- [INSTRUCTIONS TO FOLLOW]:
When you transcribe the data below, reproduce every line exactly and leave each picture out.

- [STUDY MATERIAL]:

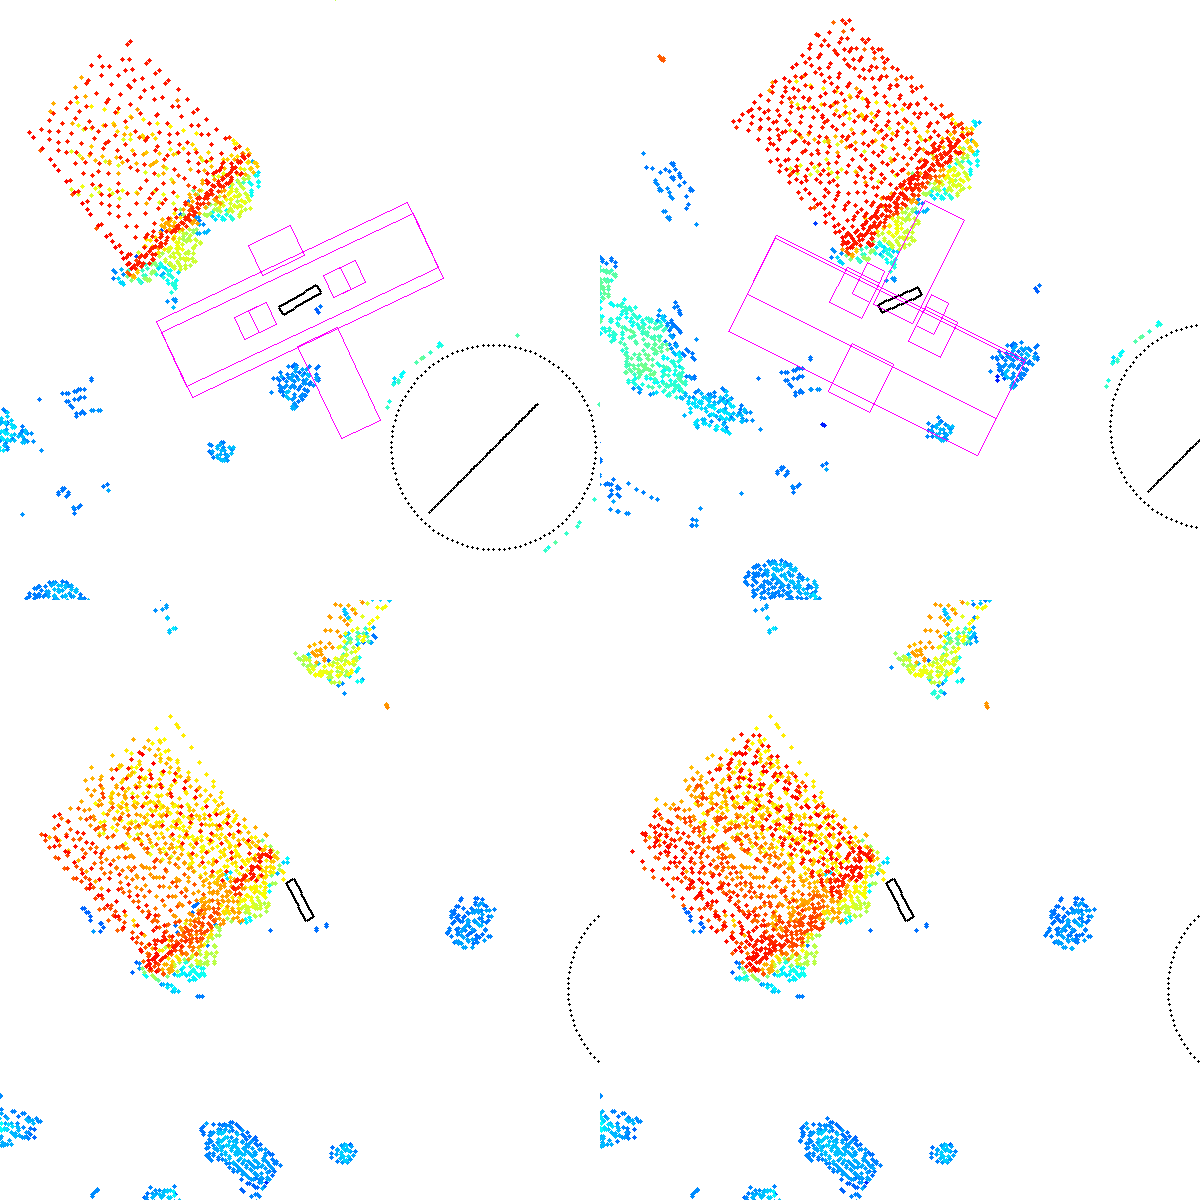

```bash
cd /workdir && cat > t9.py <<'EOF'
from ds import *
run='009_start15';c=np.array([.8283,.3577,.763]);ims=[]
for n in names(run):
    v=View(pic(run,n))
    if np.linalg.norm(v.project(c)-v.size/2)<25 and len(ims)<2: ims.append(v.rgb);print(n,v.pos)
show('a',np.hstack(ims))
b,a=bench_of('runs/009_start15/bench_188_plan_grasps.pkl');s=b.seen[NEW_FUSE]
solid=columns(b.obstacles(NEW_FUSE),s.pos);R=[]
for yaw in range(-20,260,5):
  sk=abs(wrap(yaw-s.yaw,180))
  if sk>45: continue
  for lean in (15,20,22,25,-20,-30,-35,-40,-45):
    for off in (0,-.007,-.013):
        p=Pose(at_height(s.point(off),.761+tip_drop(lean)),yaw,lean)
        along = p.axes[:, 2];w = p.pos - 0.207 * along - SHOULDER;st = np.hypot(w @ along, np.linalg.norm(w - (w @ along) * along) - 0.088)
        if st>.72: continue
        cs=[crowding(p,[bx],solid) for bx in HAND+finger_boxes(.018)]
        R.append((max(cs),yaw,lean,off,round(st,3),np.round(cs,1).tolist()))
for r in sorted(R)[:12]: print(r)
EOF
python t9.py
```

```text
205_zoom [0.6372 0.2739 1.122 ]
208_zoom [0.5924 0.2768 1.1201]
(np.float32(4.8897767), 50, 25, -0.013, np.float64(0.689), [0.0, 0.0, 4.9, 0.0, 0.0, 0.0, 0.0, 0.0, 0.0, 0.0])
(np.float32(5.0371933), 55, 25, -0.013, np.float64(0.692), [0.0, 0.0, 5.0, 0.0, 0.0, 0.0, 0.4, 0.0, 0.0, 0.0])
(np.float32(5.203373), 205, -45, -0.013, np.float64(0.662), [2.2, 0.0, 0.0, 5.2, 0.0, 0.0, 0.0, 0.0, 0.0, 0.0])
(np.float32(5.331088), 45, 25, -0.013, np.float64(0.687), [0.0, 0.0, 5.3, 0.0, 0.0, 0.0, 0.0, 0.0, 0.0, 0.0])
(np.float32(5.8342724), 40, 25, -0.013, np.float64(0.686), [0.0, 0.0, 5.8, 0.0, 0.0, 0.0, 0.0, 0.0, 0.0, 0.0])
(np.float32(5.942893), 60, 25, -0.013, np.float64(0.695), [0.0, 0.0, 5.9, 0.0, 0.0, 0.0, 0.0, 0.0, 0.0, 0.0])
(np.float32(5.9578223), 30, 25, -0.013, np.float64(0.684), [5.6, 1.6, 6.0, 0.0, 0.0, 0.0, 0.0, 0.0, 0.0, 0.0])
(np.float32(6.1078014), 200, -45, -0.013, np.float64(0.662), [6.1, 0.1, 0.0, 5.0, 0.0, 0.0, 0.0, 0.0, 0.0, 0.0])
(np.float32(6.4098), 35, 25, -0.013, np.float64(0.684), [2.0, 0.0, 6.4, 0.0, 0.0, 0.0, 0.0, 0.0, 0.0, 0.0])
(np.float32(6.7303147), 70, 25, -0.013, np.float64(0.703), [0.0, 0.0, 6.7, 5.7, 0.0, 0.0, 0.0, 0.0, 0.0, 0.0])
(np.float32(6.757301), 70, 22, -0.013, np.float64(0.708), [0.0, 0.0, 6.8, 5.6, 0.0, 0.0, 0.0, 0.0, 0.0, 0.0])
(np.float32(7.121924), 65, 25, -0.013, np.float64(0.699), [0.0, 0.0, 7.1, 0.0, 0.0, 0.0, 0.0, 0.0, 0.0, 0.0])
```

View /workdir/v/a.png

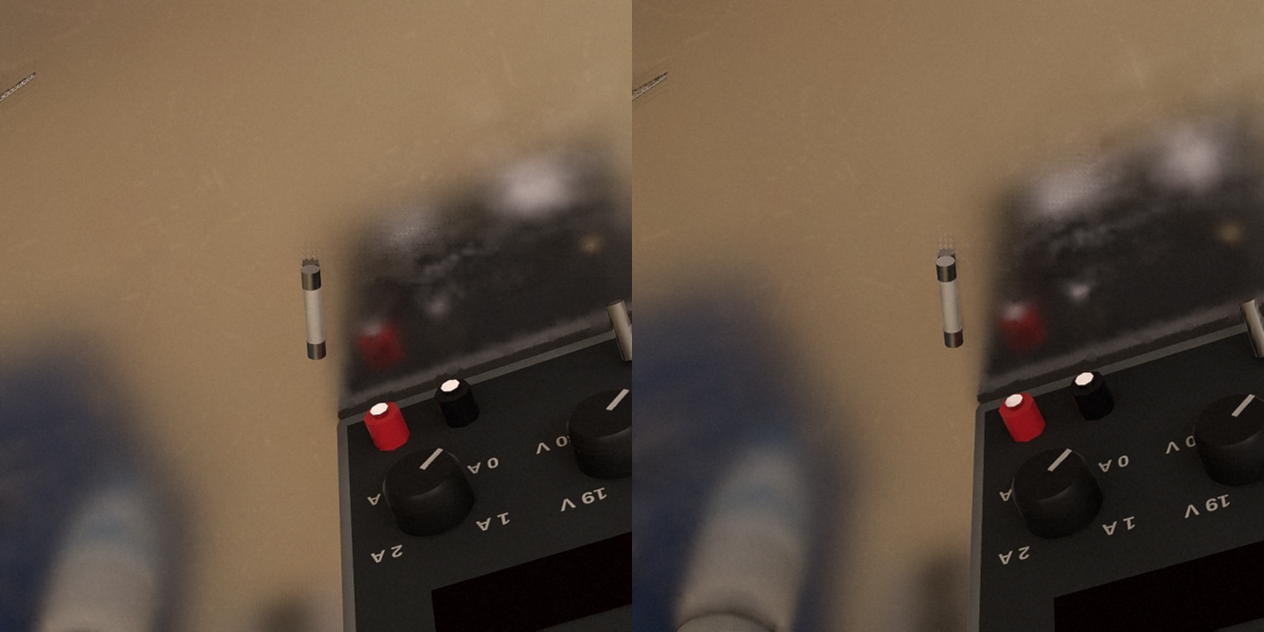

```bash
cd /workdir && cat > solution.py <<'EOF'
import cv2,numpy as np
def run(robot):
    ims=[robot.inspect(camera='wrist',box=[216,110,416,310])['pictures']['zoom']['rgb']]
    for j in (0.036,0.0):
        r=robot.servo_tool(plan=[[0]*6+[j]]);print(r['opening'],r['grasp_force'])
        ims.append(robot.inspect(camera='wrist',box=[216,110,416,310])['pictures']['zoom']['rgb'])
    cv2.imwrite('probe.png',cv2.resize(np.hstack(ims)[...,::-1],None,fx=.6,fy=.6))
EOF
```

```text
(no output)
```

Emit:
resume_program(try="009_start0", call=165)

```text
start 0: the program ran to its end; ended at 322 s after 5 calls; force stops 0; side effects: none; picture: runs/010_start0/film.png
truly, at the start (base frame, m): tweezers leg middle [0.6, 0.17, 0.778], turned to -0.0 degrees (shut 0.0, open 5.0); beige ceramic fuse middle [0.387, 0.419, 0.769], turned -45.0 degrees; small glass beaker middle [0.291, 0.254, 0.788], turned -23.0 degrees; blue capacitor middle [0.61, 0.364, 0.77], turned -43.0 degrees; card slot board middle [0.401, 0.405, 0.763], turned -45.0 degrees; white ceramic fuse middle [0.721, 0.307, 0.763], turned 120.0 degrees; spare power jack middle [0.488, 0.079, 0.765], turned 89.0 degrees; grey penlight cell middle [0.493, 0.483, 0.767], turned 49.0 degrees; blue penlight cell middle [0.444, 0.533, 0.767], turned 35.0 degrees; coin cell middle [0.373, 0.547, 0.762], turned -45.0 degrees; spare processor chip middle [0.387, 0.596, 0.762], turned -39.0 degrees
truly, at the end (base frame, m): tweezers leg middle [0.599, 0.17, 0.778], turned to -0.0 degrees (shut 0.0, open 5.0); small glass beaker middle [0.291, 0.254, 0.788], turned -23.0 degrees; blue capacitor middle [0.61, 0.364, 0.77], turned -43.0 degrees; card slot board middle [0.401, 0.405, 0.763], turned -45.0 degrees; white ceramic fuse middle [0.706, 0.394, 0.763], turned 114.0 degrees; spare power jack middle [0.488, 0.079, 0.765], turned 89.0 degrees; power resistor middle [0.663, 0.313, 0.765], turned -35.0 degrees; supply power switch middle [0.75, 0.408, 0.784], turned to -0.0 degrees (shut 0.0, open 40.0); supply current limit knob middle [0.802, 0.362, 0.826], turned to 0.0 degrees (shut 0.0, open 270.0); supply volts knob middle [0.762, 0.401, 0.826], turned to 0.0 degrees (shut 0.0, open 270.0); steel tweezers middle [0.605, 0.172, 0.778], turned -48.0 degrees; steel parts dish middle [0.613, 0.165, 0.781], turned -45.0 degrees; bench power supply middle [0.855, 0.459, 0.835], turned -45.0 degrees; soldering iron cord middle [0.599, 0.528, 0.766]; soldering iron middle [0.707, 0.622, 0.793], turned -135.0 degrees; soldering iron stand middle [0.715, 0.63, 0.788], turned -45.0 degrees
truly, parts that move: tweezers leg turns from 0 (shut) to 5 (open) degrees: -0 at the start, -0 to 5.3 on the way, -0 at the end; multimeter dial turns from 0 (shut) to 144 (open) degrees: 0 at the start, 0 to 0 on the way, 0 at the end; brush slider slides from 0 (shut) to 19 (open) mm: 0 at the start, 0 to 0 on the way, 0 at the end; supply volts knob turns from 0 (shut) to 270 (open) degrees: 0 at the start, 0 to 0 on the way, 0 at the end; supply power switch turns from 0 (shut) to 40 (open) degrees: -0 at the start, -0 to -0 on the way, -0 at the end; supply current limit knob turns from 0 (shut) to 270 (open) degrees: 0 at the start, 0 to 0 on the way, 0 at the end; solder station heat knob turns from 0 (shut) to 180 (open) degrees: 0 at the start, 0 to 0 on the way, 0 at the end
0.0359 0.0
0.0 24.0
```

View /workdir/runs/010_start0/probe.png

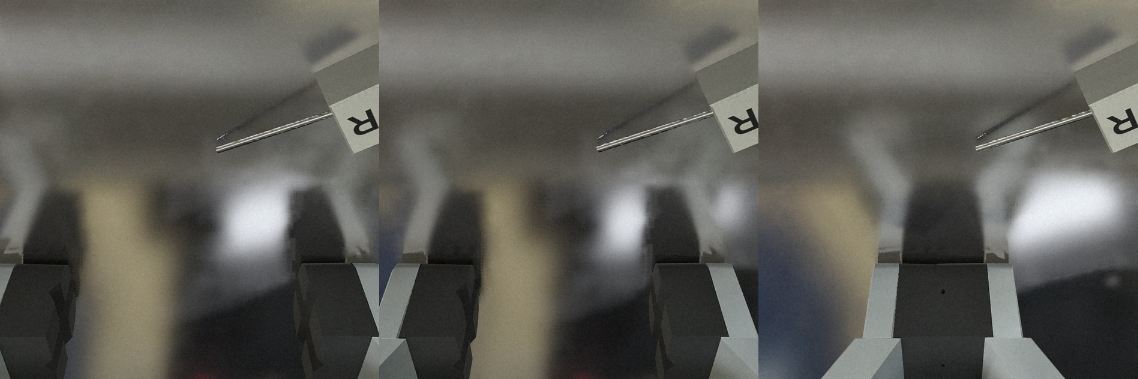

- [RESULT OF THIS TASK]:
```bash
cd /workdir && cat > t9.py <<'EOF'
from ds import *
run='009_start15';c=np.array([.8283,.3577,.763]);ims=[]
for n in names(run):
    v=View(pic(run,n))
    if np.linalg.norm(v.project(c)-v.size/2)<25 and len(ims)<2: ims.append(v.rgb);print(n,v.pos)
show('a',np.hstack(ims))
b,a=bench_of('runs/009_start15/bench_188_plan_grasps.pkl');s=b.seen[NEW_FUSE]
solid=columns(b.obstacles(NEW_FUSE),s.pos);R=[]
for yaw in range(-20,260,5):
  sk=abs(wrap(yaw-s.yaw,180))
  if sk>45: continue
  for lean in (15,20,22,25,-20,-30,-35,-40,-45):
    for off in (0,-.007,-.013):
        p=Pose(at_height(s.point(off),.761+tip_drop(lean)),yaw,lean)
        along = p.axes[:, 2];w = p.pos - 0.207 * along - SHOULDER;st = np.hypot(w @ along, np.linalg.norm(w - (w @ along) * along) - 0.088)
        if st>.72: continue
        cs=[crowding(p,[bx],solid) for bx in HAND+finger_boxes(.018)]
        R.append((max(cs),yaw,lean,off,round(st,3),np.round(cs,1).tolist()))
for r in sorted(R)[:12]: print(r)
EOF
python t9.py
```

```text
205_zoom [0.6372 0.2739 1.122 ]
208_zoom [0.5924 0.2768 1.1201]
(np.float32(4.8897767), 50, 25, -0.013, np.float64(0.689), [0.0, 0.0, 4.9, 0.0, 0.0, 0.0, 0.0, 0.0, 0.0, 0.0])
(np.float32(5.0371933), 55, 25, -0.013, np.float64(0.692), [0.0, 0.0, 5.0, 0.0, 0.0, 0.0, 0.4, 0.0, 0.0, 0.0])
(np.float32(5.203373), 205, -45, -0.013, np.float64(0.662), [2.2, 0.0, 0.0, 5.2, 0.0, 0.0, 0.0, 0.0, 0.0, 0.0])
(np.float32(5.331088), 45, 25, -0.013, np.float64(0.687), [0.0, 0.0, 5.3, 0.0, 0.0, 0.0, 0.0, 0.0, 0.0, 0.0])
(np.float32(5.8342724), 40, 25, -0.013, np.float64(0.686), [0.0, 0.0, 5.8, 0.0, 0.0, 0.0, 0.0, 0.0, 0.0, 0.0])
(np.float32(5.942893), 60, 25, -0.013, np.float64(0.695), [0.0, 0.0, 5.9, 0.0, 0.0, 0.0, 0.0, 0.0, 0.0, 0.0])
(np.float32(5.9578223), 30, 25, -0.013, np.float64(0.684), [5.6, 1.6, 6.0, 0.0, 0.0, 0.0, 0.0, 0.0, 0.0, 0.0])
(np.float32(6.1078014), 200, -45, -0.013, np.float64(0.662), [6.1, 0.1, 0.0, 5.0, 0.0, 0.0, 0.0, 0.0, 0.0, 0.0])
(np.float32(6.4098), 35, 25, -0.013, np.float64(0.684), [2.0, 0.0, 6.4, 0.0, 0.0, 0.0, 0.0, 0.0, 0.0, 0.0])
(np.float32(6.7303147), 70, 25, -0.013, np.float64(0.703), [0.0, 0.0, 6.7, 5.7, 0.0, 0.0, 0.0, 0.0, 0.0, 0.0])
(np.float32(6.757301), 70, 22, -0.013, np.float64(0.708), [0.0, 0.0, 6.8, 5.6, 0.0, 0.0, 0.0, 0.0, 0.0, 0.0])
(np.float32(7.121924), 65, 25, -0.013, np.float64(0.699), [0.0, 0.0, 7.1, 0.0, 0.0, 0.0, 0.0, 0.0, 0.0, 0.0])
```

View /workdir/v/a.png


```bash
cd /workdir && cat > solution.py <<'EOF'
import cv2,numpy as np
def run(robot):
    ims=[robot.inspect(camera='wrist',box=[216,110,416,310])['pictures']['zoom']['rgb']]
    for j in (0.036,0.0):
        r=robot.servo_tool(plan=[[0]*6+[j]]);print(r['opening'],r['grasp_force'])
        ims.append(robot.inspect(camera='wrist',box=[216,110,416,310])['pictures']['zoom']['rgb'])
    cv2.imwrite('probe.png',cv2.resize(np.hstack(ims)[...,::-1],None,fx=.6,fy=.6))
EOF
```

```text
(no output)
```

Emit:
resume_program(try="009_start0", call=165)

```text
start 0: the program ran to its end; ended at 322 s after 5 calls; force stops 0; side effects: none; picture: runs/010_start0/film.png
truly, at the start (base frame, m): tweezers leg middle [0.6, 0.17, 0.778], turned to -0.0 degrees (shut 0.0, open 5.0); beige ceramic fuse middle [0.387, 0.419, 0.769], turned -45.0 degrees; small glass beaker middle [0.291, 0.254, 0.788], turned -23.0 degrees; blue capacitor middle [0.61, 0.364, 0.77], turned -43.0 degrees; card slot board middle [0.401, 0.405, 0.763], turned -45.0 degrees; white ceramic fuse middle [0.721, 0.307, 0.763], turned 120.0 degrees; spare power jack middle [0.488, 0.079, 0.765], turned 89.0 degrees; grey penlight cell middle [0.493, 0.483, 0.767], turned 49.0 degrees; blue penlight cell middle [0.444, 0.533, 0.767], turned 35.0 degrees; coin cell middle [0.373, 0.547, 0.762], turned -45.0 degrees; spare processor chip middle [0.387, 0.596, 0.762], turned -39.0 degrees
truly, at the end (base frame, m): tweezers leg middle [0.599, 0.17, 0.778], turned to -0.0 degrees (shut 0.0, open 5.0); small glass beaker middle [0.291, 0.254, 0.788], turned -23.0 degrees; blue capacitor middle [0.61, 0.364, 0.77], turned -43.0 degrees; card slot board middle [0.401, 0.405, 0.763], turned -45.0 degrees; white ceramic fuse middle [0.706, 0.394, 0.763], turned 114.0 degrees; spare power jack middle [0.488, 0.079, 0.765], turned 89.0 degrees; power resistor middle [0.663, 0.313, 0.765], turned -35.0 degrees; supply power switch middle [0.75, 0.408, 0.784], turned to -0.0 degrees (shut 0.0, open 40.0); supply current limit knob middle [0.802, 0.362, 0.826], turned to 0.0 degrees (shut 0.0, open 270.0); supply volts knob middle [0.762, 0.401, 0.826], turned to 0.0 degrees (shut 0.0, open 270.0); steel tweezers middle [0.605, 0.172, 0.778], turned -48.0 degrees; steel parts dish middle [0.613, 0.165, 0.781], turned -45.0 degrees; bench power supply middle [0.855, 0.459, 0.835], turned -45.0 degrees; soldering iron cord middle [0.599, 0.528, 0.766]; soldering iron middle [0.707, 0.622, 0.793], turned -135.0 degrees; soldering iron stand middle [0.715, 0.63, 0.788], turned -45.0 degrees
truly, parts that move: tweezers leg turns from 0 (shut) to 5 (open) degrees: -0 at the start, -0 to 5.3 on the way, -0 at the end; multimeter dial turns from 0 (shut) to 144 (open) degrees: 0 at the start, 0 to 0 on the way, 0 at the end; brush slider slides from 0 (shut) to 19 (open) mm: 0 at the start, 0 to 0 on the way, 0 at the end; supply volts knob turns from 0 (shut) to 270 (open) degrees: 0 at the start, 0 to 0 on the way, 0 at the end; supply power switch turns from 0 (shut) to 40 (open) degrees: -0 at the start, -0 to -0 on the way, -0 at the end; supply current limit knob turns from 0 (shut) to 270 (open) degrees: 0 at the start, 0 to 0 on the way, 0 at the end; solder station heat knob turns from 0 (shut) to 180 (open) degrees: 0 at the start, 0 to 0 on the way, 0 at the end
0.0359 0.0
0.0 24.0
```

View /workdir/runs/010_start0/probe.png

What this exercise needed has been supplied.